Namme Öztürk'ün avukatı: Kadın dayanışmasını sürdürmek borcumuz olsun

  • 09:01 25 Mayıs 2019
  • Hukuk
İSTANBUL - Özsavunma hakkını kullandığı için 10 yıl hapis cezası alan Name Öztürk'ün avukatı Diren Cevahir Şen, Namme'nin devletin koruyamadığı bir kadın olduğunu belirterek, "Kadın dayanışmasını sürdürmek Namme'ye borcumuz olsun" dedi.
 
Kendisine sistematik şiddet uygulayan ve katletmeye teşebbüs eden boşandığı Kazım Aydemir'i özsavunmasını kullanarak öldüren Namme Öztürk'ün İstanbul Kartal Adliyesi 4. Ağır Ceza Mahkemesi'nde yargılandığı ve 12 yıl 6 ay hapis cezasına hükmedilmesi üzerine avukatlarının üst mahkemeye taşıdığı davanın duruşması geçtiğimiz günlerde görülmüş ve Namme tahliye edilmişti. Önceki celsede Namme'nin avukatlarının mütaalaya karşı savunma yapmak için ek süre talebinde bulunduğu dava bugün İstanbul Bölge Adliye Mahkemesi 1'inci Ceza Dairesi'nde görüldü. Duruşmada, Namme'ye "ağır tahrik indirimi" uygulayan mahkeme 10 yıl hapis cezası verdi. Namme'nin avukatları Yargıtay'a itiraza hazırlanırken, avukatlarından Diren Cevahir Şen, Namme'nin fiilinin meşru müdafaa olduğunu belirterek verilen kararla kadınlara hayatlarınızı savunmayın mesajı verildiğini belirtti. 
 
'Namme'nin fiili meşru müdafaadır'
 
3 yıldır süren dava sürecinde Namme'nin fiilinin meşru müdafaa olduğunu anlattıklarını kaydeden Diren, "Namme'nin cezası ağır tahrik indirimi alarak düşürüldü. Alt sınırdan ceza verildi. Bizim tüm beyanlarımızda anlatmak istediğimiz şey Namme'nin fiilinin meşru müdafaa olduğuydu. Sistematik şiddete maruz kaldığıydı. Meşru müdafaa kapsamında değerlendirilmesi gerektiğini söylemeye çalıştık. Canını zor kurtarmıştır Namme ve tesadüfen hayattadır.
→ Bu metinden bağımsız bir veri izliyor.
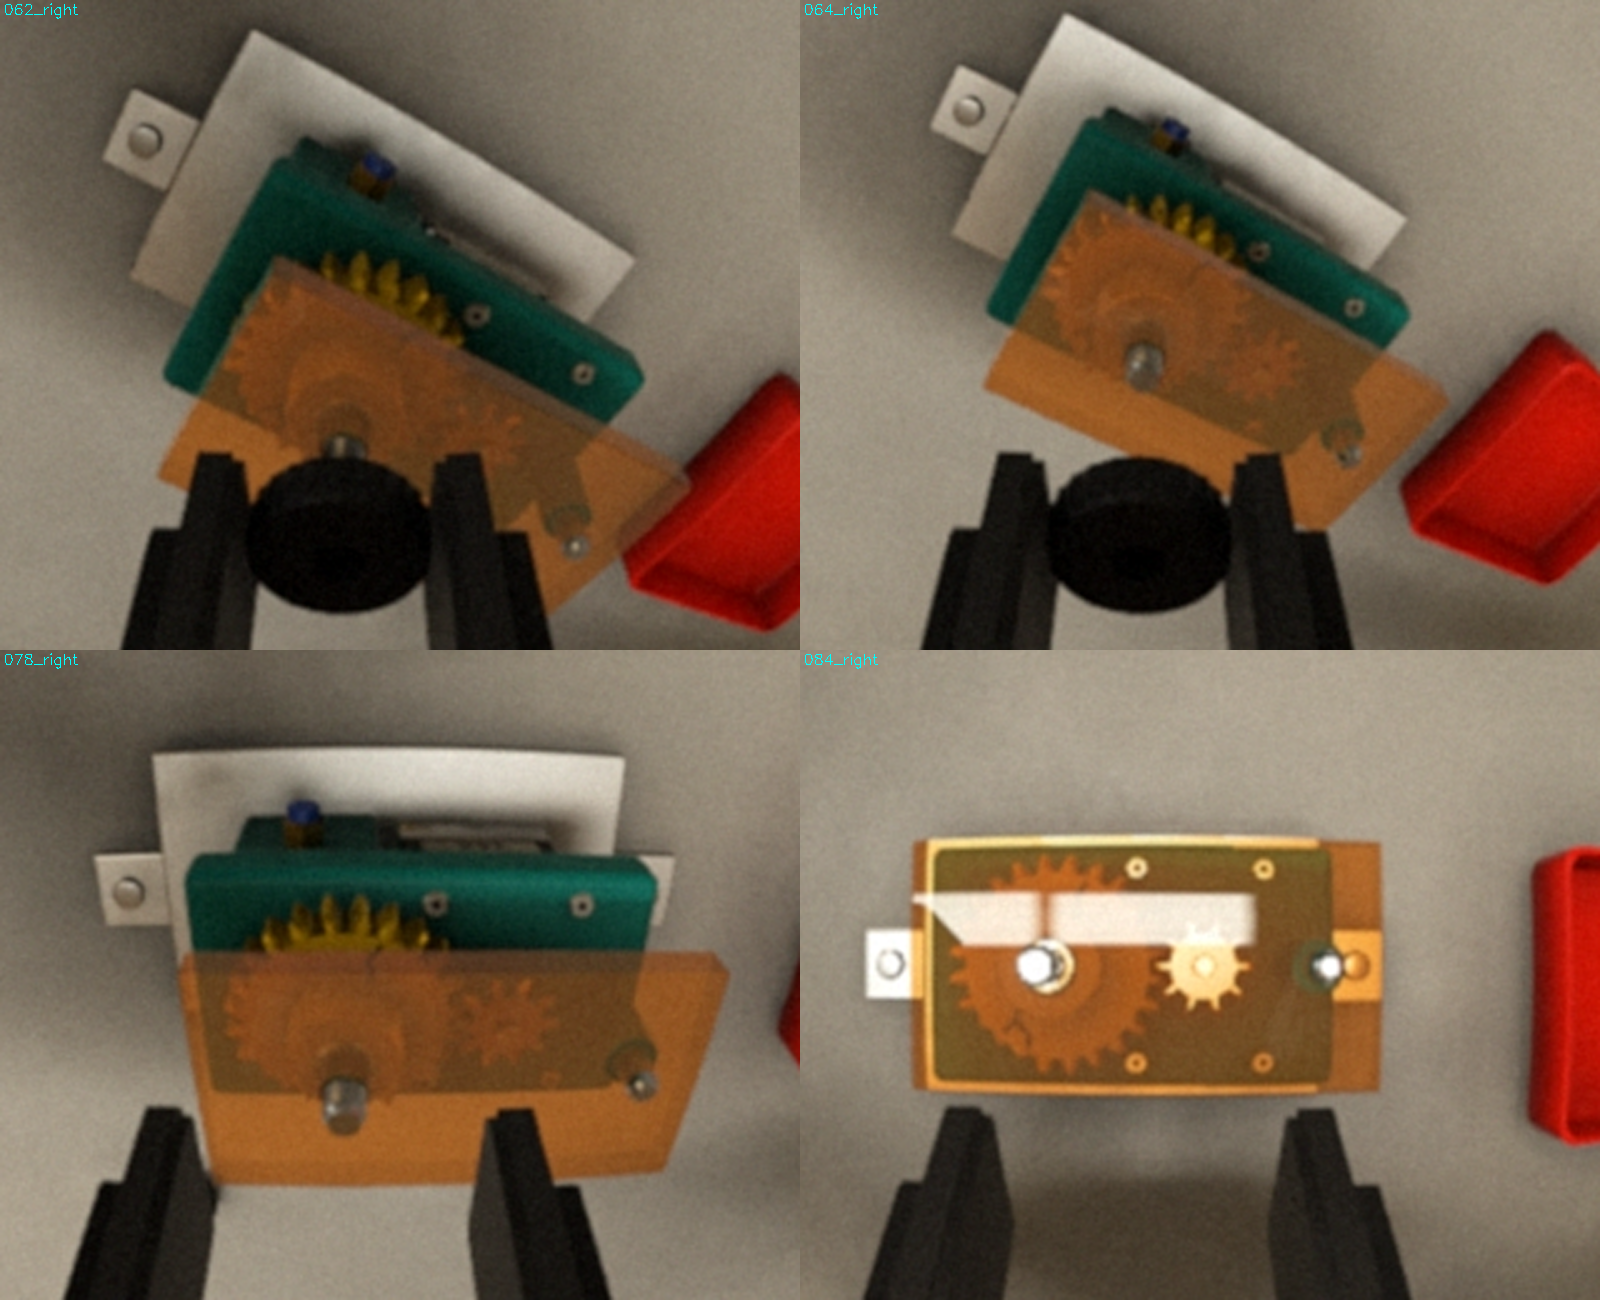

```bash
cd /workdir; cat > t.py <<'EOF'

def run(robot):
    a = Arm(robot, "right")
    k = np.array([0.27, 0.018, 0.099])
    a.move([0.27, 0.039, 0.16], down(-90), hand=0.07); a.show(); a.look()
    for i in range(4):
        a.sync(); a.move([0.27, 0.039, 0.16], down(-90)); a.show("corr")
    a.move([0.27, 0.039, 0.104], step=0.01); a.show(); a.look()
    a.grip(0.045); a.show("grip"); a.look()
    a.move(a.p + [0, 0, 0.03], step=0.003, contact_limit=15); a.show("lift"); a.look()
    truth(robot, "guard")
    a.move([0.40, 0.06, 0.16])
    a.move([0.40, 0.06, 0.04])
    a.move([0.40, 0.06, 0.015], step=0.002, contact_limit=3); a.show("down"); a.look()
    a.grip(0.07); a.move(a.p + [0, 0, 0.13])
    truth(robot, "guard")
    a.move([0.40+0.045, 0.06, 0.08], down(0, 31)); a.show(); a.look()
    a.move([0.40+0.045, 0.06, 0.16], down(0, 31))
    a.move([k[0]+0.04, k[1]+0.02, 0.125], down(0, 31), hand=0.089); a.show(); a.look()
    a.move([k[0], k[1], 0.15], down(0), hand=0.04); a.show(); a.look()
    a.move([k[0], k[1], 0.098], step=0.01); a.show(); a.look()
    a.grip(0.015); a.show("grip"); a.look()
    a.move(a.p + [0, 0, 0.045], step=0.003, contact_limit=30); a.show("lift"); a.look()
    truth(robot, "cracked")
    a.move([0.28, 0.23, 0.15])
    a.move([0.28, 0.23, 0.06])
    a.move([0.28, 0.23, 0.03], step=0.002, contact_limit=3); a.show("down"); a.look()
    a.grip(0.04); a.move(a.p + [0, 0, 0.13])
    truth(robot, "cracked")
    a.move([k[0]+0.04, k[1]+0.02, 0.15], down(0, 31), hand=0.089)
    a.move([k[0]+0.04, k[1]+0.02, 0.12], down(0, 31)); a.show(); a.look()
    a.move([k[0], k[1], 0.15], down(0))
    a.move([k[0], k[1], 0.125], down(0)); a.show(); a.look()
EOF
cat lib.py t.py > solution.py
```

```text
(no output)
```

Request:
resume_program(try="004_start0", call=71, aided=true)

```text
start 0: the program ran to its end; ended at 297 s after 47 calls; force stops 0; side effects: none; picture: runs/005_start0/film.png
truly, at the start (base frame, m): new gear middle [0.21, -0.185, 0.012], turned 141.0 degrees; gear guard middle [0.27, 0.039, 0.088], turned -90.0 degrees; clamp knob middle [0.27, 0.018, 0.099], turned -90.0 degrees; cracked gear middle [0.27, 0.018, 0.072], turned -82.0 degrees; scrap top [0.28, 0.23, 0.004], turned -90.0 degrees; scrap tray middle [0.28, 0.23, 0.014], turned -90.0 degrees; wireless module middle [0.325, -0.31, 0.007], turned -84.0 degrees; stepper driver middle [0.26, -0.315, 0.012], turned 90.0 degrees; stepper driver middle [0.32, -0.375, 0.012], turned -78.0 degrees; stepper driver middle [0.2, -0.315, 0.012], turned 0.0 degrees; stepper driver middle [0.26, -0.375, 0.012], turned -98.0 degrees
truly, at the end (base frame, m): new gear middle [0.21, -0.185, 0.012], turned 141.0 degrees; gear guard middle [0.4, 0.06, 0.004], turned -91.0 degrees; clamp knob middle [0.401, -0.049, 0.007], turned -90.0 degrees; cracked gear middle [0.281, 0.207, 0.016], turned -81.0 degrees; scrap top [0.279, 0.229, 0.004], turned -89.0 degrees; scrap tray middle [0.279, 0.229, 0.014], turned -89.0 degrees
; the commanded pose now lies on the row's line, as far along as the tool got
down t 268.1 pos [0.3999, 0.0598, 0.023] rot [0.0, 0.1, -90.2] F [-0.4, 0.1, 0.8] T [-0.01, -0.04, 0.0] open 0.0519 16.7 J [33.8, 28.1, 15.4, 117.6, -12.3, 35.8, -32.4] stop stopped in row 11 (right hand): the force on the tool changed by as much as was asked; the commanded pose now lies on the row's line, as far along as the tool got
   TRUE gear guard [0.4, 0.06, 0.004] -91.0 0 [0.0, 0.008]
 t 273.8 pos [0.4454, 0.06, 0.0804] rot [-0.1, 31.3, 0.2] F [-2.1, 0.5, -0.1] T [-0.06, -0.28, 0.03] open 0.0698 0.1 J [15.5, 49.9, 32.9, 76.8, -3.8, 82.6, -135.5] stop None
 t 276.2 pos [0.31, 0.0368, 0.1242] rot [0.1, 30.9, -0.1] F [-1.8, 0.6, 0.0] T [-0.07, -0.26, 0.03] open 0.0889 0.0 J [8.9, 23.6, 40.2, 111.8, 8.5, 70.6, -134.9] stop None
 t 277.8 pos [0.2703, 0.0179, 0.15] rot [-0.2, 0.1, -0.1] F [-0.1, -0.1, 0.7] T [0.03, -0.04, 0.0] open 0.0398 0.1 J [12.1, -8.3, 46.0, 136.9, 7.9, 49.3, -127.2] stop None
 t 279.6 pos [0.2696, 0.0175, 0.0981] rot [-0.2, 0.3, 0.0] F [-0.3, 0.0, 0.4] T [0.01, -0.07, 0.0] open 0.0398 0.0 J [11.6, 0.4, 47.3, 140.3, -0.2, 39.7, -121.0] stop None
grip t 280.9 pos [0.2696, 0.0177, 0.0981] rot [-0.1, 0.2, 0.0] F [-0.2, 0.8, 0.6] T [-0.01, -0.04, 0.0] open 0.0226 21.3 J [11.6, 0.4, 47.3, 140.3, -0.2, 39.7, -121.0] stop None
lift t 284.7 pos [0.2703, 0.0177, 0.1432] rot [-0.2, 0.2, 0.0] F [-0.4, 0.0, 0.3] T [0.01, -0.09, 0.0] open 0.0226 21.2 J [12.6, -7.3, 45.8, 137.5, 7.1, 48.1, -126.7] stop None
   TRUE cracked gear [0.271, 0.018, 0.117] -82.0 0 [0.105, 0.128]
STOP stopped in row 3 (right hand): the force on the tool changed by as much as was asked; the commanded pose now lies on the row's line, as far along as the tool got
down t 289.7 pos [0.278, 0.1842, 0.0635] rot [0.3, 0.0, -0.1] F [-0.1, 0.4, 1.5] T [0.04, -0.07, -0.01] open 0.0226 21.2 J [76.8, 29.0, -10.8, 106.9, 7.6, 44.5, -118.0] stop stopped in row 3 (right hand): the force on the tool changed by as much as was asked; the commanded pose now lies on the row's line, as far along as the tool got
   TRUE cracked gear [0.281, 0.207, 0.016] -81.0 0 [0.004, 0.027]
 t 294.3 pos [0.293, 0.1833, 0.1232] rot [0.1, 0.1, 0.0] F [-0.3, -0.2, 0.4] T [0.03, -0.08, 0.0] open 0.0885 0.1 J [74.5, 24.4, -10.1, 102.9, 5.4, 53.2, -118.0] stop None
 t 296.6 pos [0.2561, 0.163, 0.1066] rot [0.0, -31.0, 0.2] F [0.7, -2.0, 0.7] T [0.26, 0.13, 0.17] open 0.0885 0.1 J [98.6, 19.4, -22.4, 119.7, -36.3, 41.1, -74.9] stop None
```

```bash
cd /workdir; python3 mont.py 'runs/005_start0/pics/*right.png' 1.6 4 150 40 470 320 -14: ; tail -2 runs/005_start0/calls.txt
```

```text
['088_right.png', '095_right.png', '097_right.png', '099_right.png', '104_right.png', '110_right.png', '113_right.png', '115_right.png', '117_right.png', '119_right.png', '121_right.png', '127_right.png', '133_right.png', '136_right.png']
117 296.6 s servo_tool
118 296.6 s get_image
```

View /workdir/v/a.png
Çoklu şiddete maruz kaldı. Bu durum bilimsel raporlarla da sabittir. İstanbul Üniversitesi Tıp Fakültesi Adli Tıp Ana Bilim Dalı'nın raporlarıyla da sabittir. Namme'nin cinsel, psikolojik, ekonomik ve fiziksel şiddete maruz kaldığı ve her gün dayak, tehdit, hakaret, tecavüze maruz kaldığı raporlanmıştır" diye belirtti.
 
'Namme devletin korumadığı bir kadındır'
 
Nevin Yıldırım ve Namme Öztürk hakkındaki kararlarla kadınlara mesaj verildiğinin altını çizen Diren, "Kararlarda şunu diyorlar; kadınlar hayatlarını savunmasın, hayatlarına sahip çıkmasın, kadınlar şiddetin içinden sıyrılmasın. Bu kadınlar şiddete uğrarken polisi arıyorlar, Namme iki kere polisi aradığı halde polis hiçbir işlem yapmadan Namme'yi evine gönderiyor. Ne 6284 sayılı yasa işletiliyor nede İstanbul Sözleşmesi'nin gerekleri yapılıyor. Namme, devletin korumadığı bir kadındır. Namme'nin 3 yıl içeride boşu boşuna yatmasının sorumlusu da onu korumayan devlet kurumlarıdır. Namme göz göre göre şiddete uğrayan onlarca kadından biri. Bu kararlarla erkek şiddeti ihya edilmeye, teşvik edilmeye devam ediliyor" sözlerini kullandı. 
 
'Ölmemek için öldürmek zorunda kaldı'
 
İstinaf Mahkemesi'nin verdiği kararı 15 gün içerisinde Yargıtay'a taşıyacaklarını söyleyen Diren, Namme'nin fiilinin meşru müdafaa olduğunu ve ölmemek için öldürmek zorunda kaldığını vurgulayacaklarını söyledi. Diren, ayrıca Namme'nin ceza alabilme ihtimalini düşündüklerini fakat lehte bir sonuç çıkacağını umduklarını kaydetti. Diren, "Biz hep kadınlar adına olumlu kararlar ummayı sürdürüyoruz. Kartal 4. Ağır Ceza Mahkemesi'nde savcının mütalaası meşru müdafaa yönündeydi ve bir üye hakiminde meşru müdafaa yönünden muhalefet şerhi vardı. Bu bizim adımıza uzun vadede çok umutlandırıcı oldu ama ilk derece mahkemesi oy çokluğu ile ceza verirken, İstinaf Mahkemesi ise oy birliği ile ceza verdi. Evet bu ihtimal dahilindeydi ama biz hep kadınlar lehine kararların çıkmasını umuyoruz ve ummaya da devam edeceğiz" diye konuştu. 
 
'Kadın dayanışmasını sürdürmek Namme'ye borcumuz olsun'
 
Namme'nin dava sürecinde olduğu gibi Yargıtay aşamasında da desteğe ihtiyacı olduğunu dile getiren Diren,şöyle dedi: "Bizler hem Namme'nin avukatları hem de davayı başından beri takip eden kadınlar olarak, Namme için adalet demeyi sürdürelim, Namme'ye sahip çıkalım ki yalnız kalmasın. Şiddetle dolu hayatında kadınlar yanında olursa daha güçlü hisseder. Namme'yi savunmaya devam edelim. Yargıtay dosyasını da takip edelim. Kadın dayanışmasını sürdürmek Namme'ye borcumuz olsun."